2010年5月3日月曜日

ギリシャの私的整理

今日のいろいろな報道を見ていて「なにか、どこかで見たことのある話だなぁー」という感が抜けなかったのですが、今やっと思い当たりました。今回、国とかユーロとかIMFとかが絡んでいるので複雑な話のように見えますが、結局、起きていることって、ここ10年以上日本で日常茶飯事的に見られる(事業再生があるかどうかはともかくとして)私的整理と同じ構図、もっと正確に言うと、ここ2~3年増えた、プライベート・エクイティ会社と銀行の交渉と同じではないかと思っています。

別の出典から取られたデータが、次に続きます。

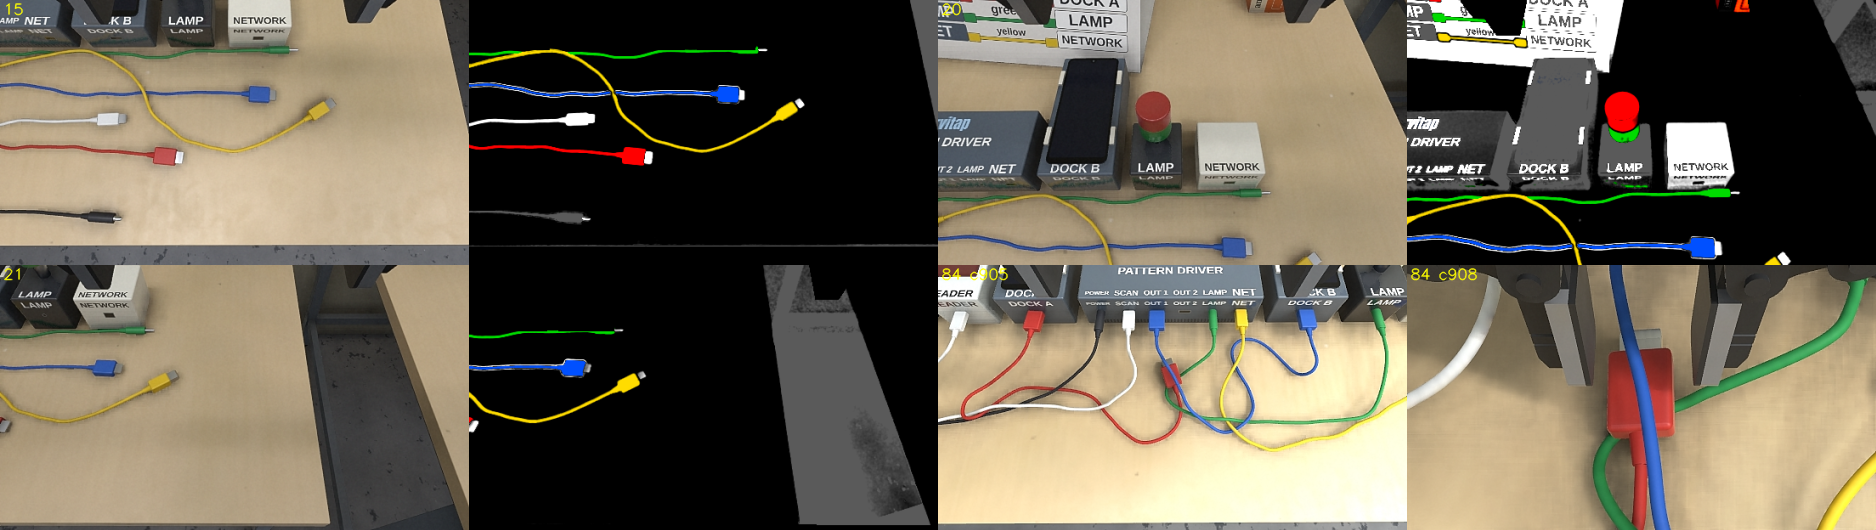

ギリシャが会社、ギリシャ国民は従業員、IMFやEU加盟国は株主、ギリシャ国債を保有している人たちは銀行や社債権者ですね。矮小化して喩えると、ギリシャという会社が赤字垂れ流しになって、借金が返せなくなったのだけれど、潰れてしまっては困るという意味では債権者も株主も同意しているので、債権者が株主にプレッシャーをかけてカネを出させ、株主としてはその見返りにリストラを強要していると。給与や福利厚生をカットして、元利払いや配当に回す原資を確保しなくてはならないということです。
今現在の個人的な感触としては、今回のは長期的にはうまくいかないのではないかと思っていまして、というのも、社会的使命のないものを作っている会社のターンアラウンドが極めて困難なのと同様、競争力があって魅力的な社会を構築して財政基盤を安定化させることはとても難しいからです。ですから、まずコスト・カットに手を付けるわけで、このあたり、事業がうまくいかなくなったプライベート・エクイティ案件に似ていますが、それも限界がありますよね。
ギリシャ国民の資質について語れるほど詳しくはないので、その意味で今回の試みの成否を占うのは僭越ですが、少なくとも企業とのアナロジーで考えると、一筋縄ではいかんわなと。潜在成長性が高いのに外的ショックでやられた韓国の話とはわけが違うと思います。
日本史で習ったものを改めて確認したのですが、日本がIMF14条国から8条国に移行したのは 昭和39年4月とのこと。